Thursday, August 27, 2009

A post in which I ponder societal sadness

I’ve been thinking a lot this week about the pervasiveness of sadness in our society; movies in particular. I post comments on the Mountain Xpress website in the movie section every now and again, and have gotten into a bit of a debate about this with Ken Hanke, their movie reviewer. He is no doubt far better educated about film than I am, but is an ardent defender of the sad movie.

Basically, he seems to feel that sad movies are the ones sad people want to see – I wouldn’t know, I don’t go to the movies when I’m sad. He has also espoused the belief that sad movies seem to in some way help people to deal with their own feelings of sadness. It’s actually pretty natural for me to know how to deal with my own sadness, so that doesn’t work as an explanation for me, with the possible exception of psychopaths who need to be shown how to behave.

At particular we are debating the virtues of The Hours, widely lauded as a work of art, and nominee for nine Academy Awards. It was also one of the most depressing movies I have ever seen. It wallowed in the abounding misery that every character was living in, and culminated in the lovingly detailed suicide of Virginia Woolf. I don’t understand how this is entertainment. I can’t understand why anyone would want to spend two hours watching someone else’s descent into mental illness and suicide.

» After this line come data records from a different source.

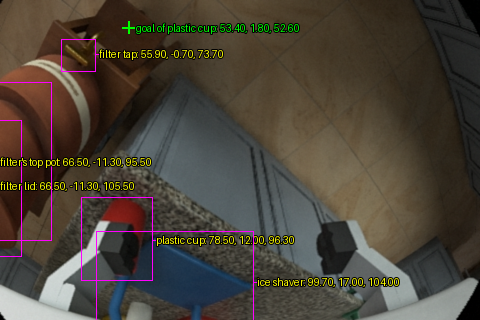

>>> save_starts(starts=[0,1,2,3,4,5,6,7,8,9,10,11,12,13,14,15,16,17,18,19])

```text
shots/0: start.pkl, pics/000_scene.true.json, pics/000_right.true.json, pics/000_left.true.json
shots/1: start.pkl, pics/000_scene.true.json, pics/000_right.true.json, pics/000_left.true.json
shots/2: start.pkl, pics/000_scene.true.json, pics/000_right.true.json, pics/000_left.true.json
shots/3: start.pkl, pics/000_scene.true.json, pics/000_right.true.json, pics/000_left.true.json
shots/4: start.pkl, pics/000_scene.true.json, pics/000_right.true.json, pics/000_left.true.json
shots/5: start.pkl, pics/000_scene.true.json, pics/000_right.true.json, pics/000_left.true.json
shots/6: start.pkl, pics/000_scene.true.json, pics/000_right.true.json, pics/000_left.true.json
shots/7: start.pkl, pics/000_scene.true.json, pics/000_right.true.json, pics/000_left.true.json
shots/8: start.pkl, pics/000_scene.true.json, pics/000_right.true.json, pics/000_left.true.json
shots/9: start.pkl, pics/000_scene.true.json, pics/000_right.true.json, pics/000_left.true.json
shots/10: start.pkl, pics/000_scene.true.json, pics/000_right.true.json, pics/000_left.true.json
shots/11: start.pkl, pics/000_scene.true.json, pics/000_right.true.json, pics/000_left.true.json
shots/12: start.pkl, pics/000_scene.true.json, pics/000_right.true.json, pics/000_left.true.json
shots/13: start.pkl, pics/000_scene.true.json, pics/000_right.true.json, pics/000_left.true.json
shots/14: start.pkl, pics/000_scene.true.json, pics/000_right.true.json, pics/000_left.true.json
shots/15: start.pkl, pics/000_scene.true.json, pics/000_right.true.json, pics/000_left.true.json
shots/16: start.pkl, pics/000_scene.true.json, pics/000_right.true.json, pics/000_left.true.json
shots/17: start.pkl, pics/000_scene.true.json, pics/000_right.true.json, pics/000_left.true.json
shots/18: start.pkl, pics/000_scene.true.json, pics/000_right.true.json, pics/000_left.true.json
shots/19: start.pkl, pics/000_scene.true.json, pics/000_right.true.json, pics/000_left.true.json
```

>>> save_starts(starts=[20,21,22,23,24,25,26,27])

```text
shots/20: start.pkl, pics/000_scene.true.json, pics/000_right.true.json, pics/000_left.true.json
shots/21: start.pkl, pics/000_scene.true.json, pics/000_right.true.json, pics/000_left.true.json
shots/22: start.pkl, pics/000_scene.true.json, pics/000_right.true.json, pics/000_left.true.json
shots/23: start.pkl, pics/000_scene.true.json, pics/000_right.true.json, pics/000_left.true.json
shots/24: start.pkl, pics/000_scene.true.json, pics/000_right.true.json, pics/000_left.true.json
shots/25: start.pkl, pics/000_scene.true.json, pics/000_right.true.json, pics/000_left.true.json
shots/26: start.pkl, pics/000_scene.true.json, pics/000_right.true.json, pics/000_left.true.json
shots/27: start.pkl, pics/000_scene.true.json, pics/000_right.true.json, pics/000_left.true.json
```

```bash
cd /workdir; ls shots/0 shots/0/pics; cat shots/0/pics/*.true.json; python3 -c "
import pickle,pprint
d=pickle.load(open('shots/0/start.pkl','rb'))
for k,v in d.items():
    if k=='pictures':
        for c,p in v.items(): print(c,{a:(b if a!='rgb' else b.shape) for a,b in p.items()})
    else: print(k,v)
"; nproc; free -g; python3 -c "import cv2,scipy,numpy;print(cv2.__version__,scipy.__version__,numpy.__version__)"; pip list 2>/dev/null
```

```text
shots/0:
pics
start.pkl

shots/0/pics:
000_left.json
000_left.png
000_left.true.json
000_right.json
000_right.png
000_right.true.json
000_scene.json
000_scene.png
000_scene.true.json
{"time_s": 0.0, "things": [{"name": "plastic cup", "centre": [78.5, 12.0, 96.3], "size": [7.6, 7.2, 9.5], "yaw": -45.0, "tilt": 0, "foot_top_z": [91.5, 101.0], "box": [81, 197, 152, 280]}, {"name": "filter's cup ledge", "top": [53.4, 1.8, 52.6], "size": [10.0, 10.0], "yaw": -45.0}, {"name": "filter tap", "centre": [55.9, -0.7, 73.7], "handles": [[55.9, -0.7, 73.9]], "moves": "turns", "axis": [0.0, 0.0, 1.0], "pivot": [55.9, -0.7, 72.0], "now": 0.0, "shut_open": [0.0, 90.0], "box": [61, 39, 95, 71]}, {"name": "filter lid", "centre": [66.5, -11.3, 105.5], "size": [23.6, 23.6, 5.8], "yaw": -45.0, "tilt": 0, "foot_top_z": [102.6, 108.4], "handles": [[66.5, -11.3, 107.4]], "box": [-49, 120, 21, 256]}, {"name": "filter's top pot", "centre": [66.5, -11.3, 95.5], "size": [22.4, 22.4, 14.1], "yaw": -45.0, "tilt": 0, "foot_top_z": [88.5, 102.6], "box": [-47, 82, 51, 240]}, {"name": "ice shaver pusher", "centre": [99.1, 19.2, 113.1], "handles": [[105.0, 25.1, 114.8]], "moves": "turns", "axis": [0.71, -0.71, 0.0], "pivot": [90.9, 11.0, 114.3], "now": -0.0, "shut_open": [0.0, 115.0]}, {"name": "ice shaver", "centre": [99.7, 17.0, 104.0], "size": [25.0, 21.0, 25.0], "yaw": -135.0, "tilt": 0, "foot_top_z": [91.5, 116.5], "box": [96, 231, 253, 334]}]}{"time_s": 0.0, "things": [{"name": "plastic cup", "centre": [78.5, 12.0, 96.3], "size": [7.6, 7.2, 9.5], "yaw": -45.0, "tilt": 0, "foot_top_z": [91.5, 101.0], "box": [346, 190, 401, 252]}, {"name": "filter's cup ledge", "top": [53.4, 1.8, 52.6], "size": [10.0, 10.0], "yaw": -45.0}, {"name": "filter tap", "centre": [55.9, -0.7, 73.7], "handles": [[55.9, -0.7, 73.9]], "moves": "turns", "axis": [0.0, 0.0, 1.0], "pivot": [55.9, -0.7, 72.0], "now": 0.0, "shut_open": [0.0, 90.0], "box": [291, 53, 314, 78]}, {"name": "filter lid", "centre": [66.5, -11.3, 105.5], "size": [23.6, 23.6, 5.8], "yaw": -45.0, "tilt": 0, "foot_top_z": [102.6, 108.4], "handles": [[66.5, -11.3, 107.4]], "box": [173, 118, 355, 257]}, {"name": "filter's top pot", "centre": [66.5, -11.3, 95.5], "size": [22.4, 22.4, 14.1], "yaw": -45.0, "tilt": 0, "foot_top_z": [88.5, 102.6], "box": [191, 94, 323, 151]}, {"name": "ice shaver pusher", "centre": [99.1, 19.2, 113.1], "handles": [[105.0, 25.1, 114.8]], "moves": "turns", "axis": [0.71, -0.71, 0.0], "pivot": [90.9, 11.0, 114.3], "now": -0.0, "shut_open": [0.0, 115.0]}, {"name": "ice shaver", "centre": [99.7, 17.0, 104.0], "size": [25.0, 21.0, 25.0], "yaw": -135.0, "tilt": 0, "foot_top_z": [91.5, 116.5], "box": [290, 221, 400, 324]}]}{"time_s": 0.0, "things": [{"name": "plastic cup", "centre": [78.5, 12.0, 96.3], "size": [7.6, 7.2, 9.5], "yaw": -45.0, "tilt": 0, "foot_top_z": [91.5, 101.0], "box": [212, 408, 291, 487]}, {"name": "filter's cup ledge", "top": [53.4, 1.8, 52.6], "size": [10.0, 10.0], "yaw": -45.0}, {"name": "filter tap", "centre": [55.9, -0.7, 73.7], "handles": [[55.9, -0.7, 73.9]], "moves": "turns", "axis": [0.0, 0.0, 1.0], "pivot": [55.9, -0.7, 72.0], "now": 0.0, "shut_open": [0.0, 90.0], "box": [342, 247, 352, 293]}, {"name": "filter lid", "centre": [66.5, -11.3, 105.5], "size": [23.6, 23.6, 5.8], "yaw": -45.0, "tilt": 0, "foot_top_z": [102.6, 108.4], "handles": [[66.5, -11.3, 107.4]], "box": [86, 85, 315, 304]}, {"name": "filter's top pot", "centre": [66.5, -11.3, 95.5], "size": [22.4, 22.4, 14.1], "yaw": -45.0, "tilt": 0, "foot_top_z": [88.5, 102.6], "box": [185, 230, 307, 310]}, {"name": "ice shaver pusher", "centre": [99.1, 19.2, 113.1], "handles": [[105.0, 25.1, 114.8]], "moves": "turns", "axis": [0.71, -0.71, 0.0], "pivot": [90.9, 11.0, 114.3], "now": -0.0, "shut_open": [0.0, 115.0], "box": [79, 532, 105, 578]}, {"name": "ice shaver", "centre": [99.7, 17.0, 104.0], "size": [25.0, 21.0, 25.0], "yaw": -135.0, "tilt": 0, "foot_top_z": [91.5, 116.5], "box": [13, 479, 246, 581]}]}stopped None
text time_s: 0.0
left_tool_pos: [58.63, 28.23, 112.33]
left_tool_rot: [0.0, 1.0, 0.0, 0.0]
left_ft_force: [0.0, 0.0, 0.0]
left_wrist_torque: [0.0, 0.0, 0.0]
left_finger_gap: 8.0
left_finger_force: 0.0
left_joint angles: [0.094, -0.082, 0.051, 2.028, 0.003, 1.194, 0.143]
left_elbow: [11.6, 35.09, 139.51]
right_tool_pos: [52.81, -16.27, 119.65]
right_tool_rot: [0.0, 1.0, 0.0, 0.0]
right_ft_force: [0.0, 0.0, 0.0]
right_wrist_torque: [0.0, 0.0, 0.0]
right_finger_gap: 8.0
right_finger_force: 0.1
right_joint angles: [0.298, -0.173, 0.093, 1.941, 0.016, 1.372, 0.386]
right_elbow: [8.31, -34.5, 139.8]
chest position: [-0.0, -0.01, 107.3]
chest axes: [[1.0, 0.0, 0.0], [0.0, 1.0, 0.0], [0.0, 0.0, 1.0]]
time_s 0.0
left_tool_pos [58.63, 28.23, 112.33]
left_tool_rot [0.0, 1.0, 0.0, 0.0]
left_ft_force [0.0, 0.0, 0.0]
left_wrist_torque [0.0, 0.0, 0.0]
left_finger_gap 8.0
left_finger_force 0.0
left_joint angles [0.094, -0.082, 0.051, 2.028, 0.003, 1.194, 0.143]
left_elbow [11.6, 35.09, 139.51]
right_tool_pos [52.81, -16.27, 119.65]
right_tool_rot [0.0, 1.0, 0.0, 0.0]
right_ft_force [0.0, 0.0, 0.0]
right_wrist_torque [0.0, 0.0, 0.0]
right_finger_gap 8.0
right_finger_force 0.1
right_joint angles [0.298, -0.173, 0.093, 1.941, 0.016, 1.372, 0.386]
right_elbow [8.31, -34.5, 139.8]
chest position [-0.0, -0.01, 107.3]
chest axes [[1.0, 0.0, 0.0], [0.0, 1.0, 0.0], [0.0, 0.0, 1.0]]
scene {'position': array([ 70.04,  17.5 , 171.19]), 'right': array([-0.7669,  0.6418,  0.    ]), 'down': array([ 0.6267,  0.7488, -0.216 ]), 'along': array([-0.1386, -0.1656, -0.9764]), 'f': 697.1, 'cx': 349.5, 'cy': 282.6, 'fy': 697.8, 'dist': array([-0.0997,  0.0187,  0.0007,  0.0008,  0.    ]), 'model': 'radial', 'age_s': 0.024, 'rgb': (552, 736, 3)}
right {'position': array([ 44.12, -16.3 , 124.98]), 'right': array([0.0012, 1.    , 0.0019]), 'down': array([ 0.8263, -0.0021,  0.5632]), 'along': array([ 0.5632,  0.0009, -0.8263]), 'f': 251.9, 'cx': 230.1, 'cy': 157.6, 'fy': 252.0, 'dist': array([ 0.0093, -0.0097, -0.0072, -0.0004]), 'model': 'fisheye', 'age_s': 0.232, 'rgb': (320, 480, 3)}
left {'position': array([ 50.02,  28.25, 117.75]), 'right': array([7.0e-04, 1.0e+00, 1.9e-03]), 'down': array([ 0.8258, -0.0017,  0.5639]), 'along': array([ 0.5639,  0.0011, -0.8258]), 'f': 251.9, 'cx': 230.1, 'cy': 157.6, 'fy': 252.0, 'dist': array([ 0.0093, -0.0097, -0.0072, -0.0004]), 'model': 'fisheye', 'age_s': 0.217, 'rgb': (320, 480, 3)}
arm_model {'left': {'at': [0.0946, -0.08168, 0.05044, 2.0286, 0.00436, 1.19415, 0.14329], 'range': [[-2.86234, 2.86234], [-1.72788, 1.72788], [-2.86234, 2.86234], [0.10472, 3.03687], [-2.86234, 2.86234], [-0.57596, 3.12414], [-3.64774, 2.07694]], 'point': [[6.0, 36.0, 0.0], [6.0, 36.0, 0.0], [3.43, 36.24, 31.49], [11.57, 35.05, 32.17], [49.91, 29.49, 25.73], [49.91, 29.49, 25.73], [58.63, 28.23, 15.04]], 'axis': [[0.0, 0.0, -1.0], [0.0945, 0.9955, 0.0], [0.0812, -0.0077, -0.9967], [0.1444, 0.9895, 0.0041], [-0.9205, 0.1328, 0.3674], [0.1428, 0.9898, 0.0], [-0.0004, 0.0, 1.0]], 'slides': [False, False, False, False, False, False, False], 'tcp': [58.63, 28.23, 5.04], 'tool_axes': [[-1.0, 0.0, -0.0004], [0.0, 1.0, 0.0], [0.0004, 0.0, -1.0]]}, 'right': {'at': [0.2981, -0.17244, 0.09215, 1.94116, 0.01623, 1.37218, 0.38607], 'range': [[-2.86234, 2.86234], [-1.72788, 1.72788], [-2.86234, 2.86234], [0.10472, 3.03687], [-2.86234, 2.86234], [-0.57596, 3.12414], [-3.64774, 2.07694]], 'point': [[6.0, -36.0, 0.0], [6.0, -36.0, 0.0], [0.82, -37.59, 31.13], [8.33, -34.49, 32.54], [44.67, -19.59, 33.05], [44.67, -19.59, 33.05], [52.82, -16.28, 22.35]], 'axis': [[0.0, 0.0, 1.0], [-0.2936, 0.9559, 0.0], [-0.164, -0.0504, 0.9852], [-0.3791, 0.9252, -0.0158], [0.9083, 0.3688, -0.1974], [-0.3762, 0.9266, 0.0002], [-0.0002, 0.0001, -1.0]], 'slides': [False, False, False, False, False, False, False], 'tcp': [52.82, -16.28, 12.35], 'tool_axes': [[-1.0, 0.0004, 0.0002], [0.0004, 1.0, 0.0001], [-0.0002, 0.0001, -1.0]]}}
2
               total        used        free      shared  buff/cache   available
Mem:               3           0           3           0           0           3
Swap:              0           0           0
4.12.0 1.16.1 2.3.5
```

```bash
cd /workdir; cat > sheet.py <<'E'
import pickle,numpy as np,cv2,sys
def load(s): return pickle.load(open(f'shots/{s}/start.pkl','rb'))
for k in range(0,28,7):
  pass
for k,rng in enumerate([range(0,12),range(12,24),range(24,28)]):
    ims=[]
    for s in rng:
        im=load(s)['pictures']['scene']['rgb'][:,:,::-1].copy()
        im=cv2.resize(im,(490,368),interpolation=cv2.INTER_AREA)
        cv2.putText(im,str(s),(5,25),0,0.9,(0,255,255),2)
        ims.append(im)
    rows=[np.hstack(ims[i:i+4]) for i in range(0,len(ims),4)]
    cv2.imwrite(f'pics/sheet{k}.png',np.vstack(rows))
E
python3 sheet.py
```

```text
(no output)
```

To me it’s like slowing down to take a really good long look at a bad car accident, but apparently this viewpoint makes me simple-minded.

It’s not that I deplore all sad movies. There are even some tragedies that I enjoy. But I need a little distance. The distance of black and white, or a stylized death, as in Dark Victory. Or the distance of remote history and stylization, as in Cleopatra with Elizabeth Taylor. Or the distance of hyperbole, as in Female Trouble. Somehow, the immediacy of The Hours is what my problem is. It’s voyeuristic. It’s like reading some mental patient’s diary.

So I’ve been trying to understand this love of misery as entertainment. I don’t think we can have such a large vein of schadenfreude in this country, or at least I hope we don’t. What I see, and have been argued down on, is a coarsening of culture. Apparently we now need to see a person cut off their own foot, or put rocks in their pockets and walk in to a river to drown in order to feel anything. I don’t want to go to the movies and have PTSD later. But apparently these things don’t bother other people.

So when I go to the movies I am usually given a choice between the moronic and the morose. They’re either movies that were made for 14 year old boys, or movies you need therapy after, as a rule. No points for pointing out that Twilight was written for 14 year old girls. (And apparently many homosexuals, but I digress.) There was a time when the movies were about escaping reality, and I guess that’s what I miss. Now apparently if you’re a serious director, your task is to hold a magnifying glass up to reality. Find the grittiest and grimmest subject matter you can find, and see if you can make it still grimmer.

I’m pondering what this says about the world today. It seems to be all or nothing in so many things. And in yet another way, I don’t seem to fit in anymore. I’m thinking a lot about a quote from George Carlin “Doesn’t anyone just take a walk anymore?”

I asked an English professor in Columbia once why all 'literature' was so sad. He said he wouldn't describe it as sad, but that people don't change unless they face adversity. Books about happy people aren't transformative, and thus usually not literature. I don't know about most folks, but I face a bellyfull of adversity every day. I don't need it in my off hours. But maybe that just makes me simple, and unwilling to improve myself.

With so much sadness in the world, I just can’t see standing in line to pay money to stuff myself with still more.

1 comment:

Ms. Red said...

I think that is the very reason that I am so attracted to the fantasy books that I read. I get enough of reality every day. I like to escape to a world where evil and good is pretty clear cut A place where magic is possible, and dragons and and fairies are tangible creatures. It allows me to get away and escape the reality of my life and pretend for a little while. What ever happened to Danny Kaye and Bob hope... I miss that hour and a half, where I could just laugh. I know it wasn't real. That was the point. I avoid sad movies like I do chick flicks, no need to encourage a morose spirit.